No nível intermediário, temos o material intitulado “É só uma picadinha!”, que versa novamente sobre o tema da saúde, agora abordando o problema da doação de sangue. O tópico gramatical examinado é o diminutivo, cujo uso é característico do falar brasileiro, seja para expressar tamanho, seja com conotação afetiva das mais diversas, uma sensibilidade que o material procura evocar no migrante.

Para o nível avançado, temos dois materiais: o primeiro, “Reza a lenda”, que versa sobre histórias folclóricas brasileiras, procura trabalhar o gênero textual lenda e assim, para abordar a questão das narrativas, escolhe revisar os tempos verbais do passado como tópico gramatical. O segundo, “Vai no Bixiga pra ver!”, aborda o samba brasileiro, fazendo uma relação entre memória e história na cidade de São Paulo. Aqui, o trabalho mais propriamente gramatical é com certas características do gênero relato, que abrangem marcas temporais das sentenças e conectores usados para ligá-las.

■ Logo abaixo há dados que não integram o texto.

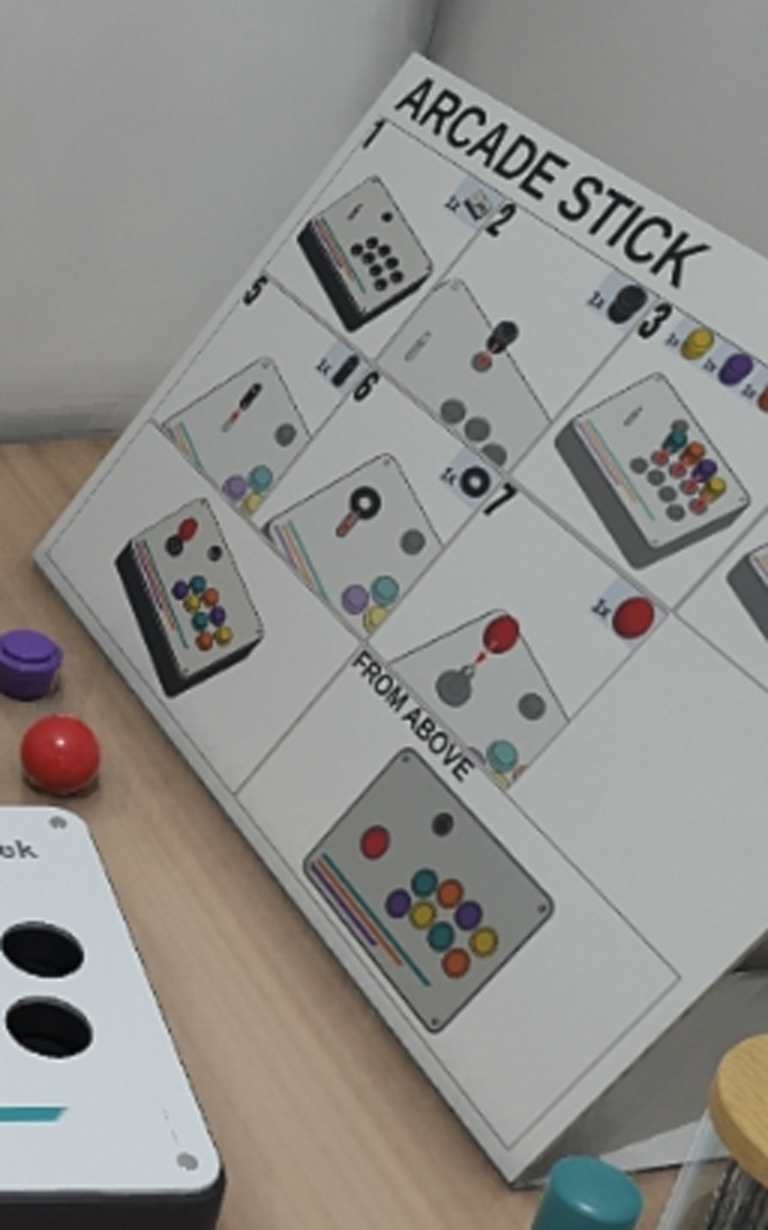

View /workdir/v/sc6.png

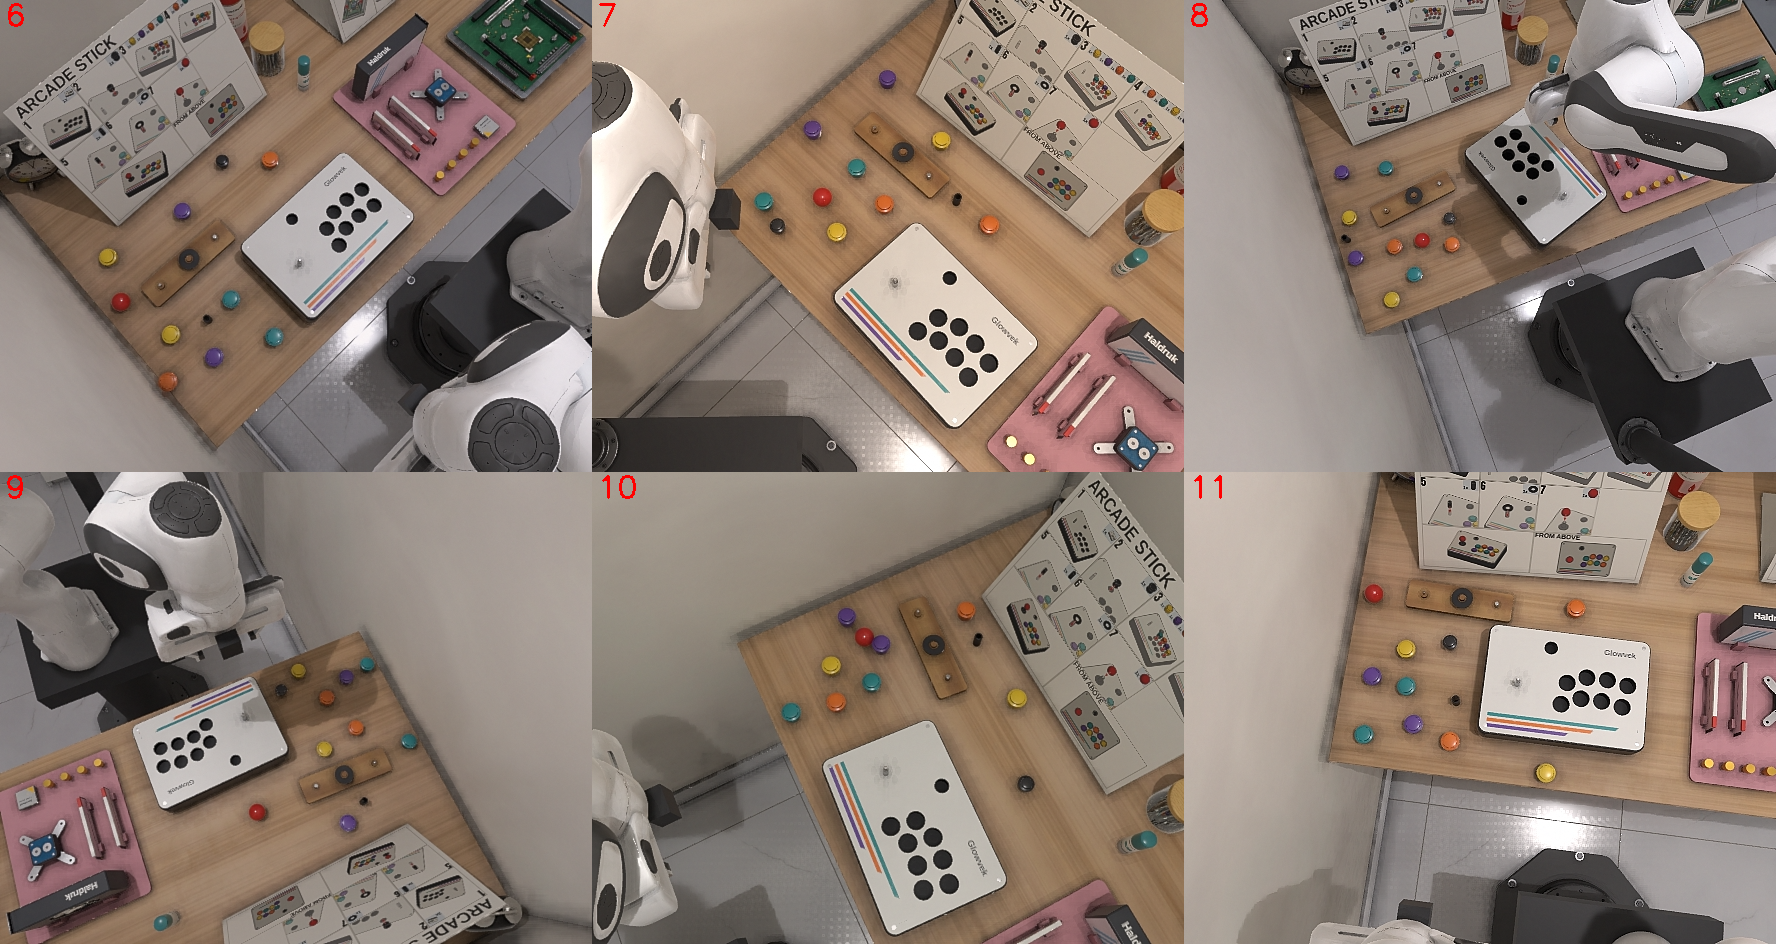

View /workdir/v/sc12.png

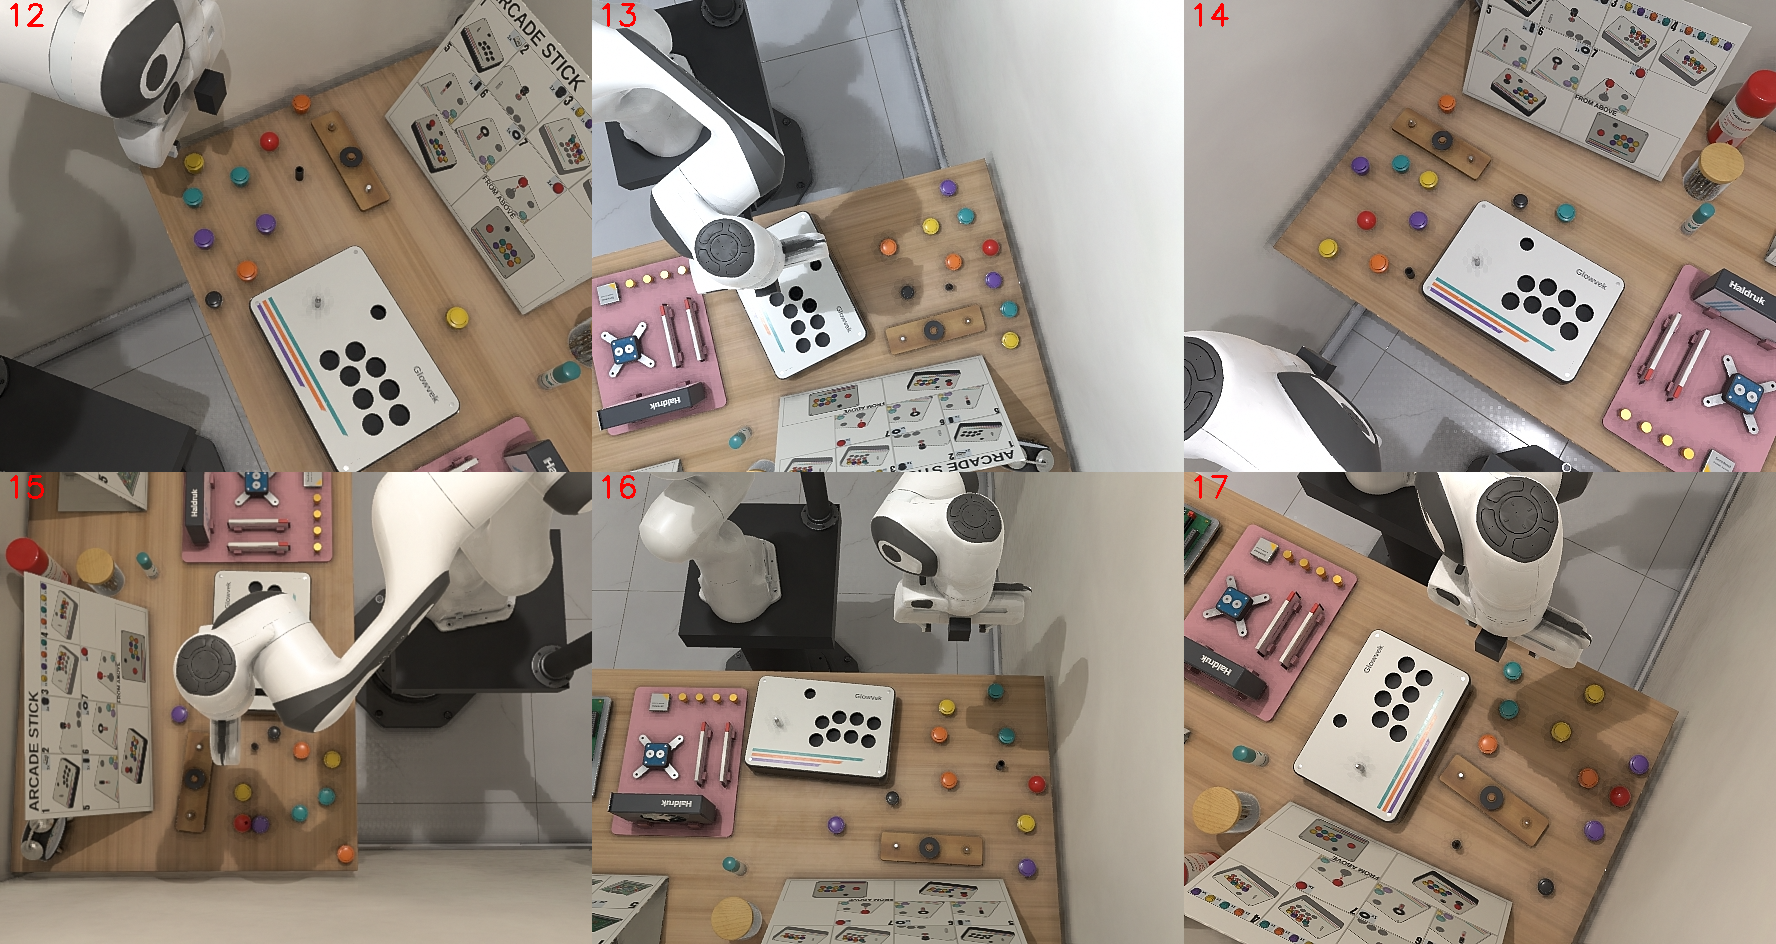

A seção Contrapontos apresenta dois relatos: o da oficina de colagem promovida pela Entrelaços, visando à manutenção dos laços afetivos e de trabalho que foram construídos durante os últimos anos do PBMIH com as mulheres participantes do projeto; e o da oficina de encontro online com as crianças participantes do projeto Pequenos do Mundo e seus pais ou responsáveis, um trabalho com duas partes: a oficina 1 sobre aprendizagens e sentimentos; e a oficina 2, intitulada “Volta ao mundo”.

Finalmente, na seção Reverberações, temos um texto a respeito da integração dos estudantes haitianos à UFPR, por meio do programa de Reingresso. Temos aqui uma avaliação feita de dentro, por um haitiano participante do programa, o Dieugo Pierre, que avalia os prós e os contras do programa, suas vitórias e seus fracassos também. Esse texto é apresentado em português e também em crioulo haitiano, numa tradução feita por Rony Remy.

Gostaríamos de finalizar este Prelúdio reafirmando o nosso compro- misso com a população migrante, razão pela qual retomamos as atividades de aulas presenciais neste segundo semestre de 2022, num momento em que a pandemia parece ter arrefecido. Fizemos isso com bastante cuidado e por enquanto só com poucas turmas e turmas pequenas, na tentativa de garantir a saúde tanto dos alunos migrantes quanto dos nossos graduandos que são os professores das turmas (tutelados por algum professor mais experiente).

O prazer de retomar as aulas e a produção de material didático é indescritível, o que já nos faz começar a pensar no novo número da revista Ressonâncias para muito em breve!

Esperamos que estes materiais sejam úteis e que a leitura deles seja prazerosa!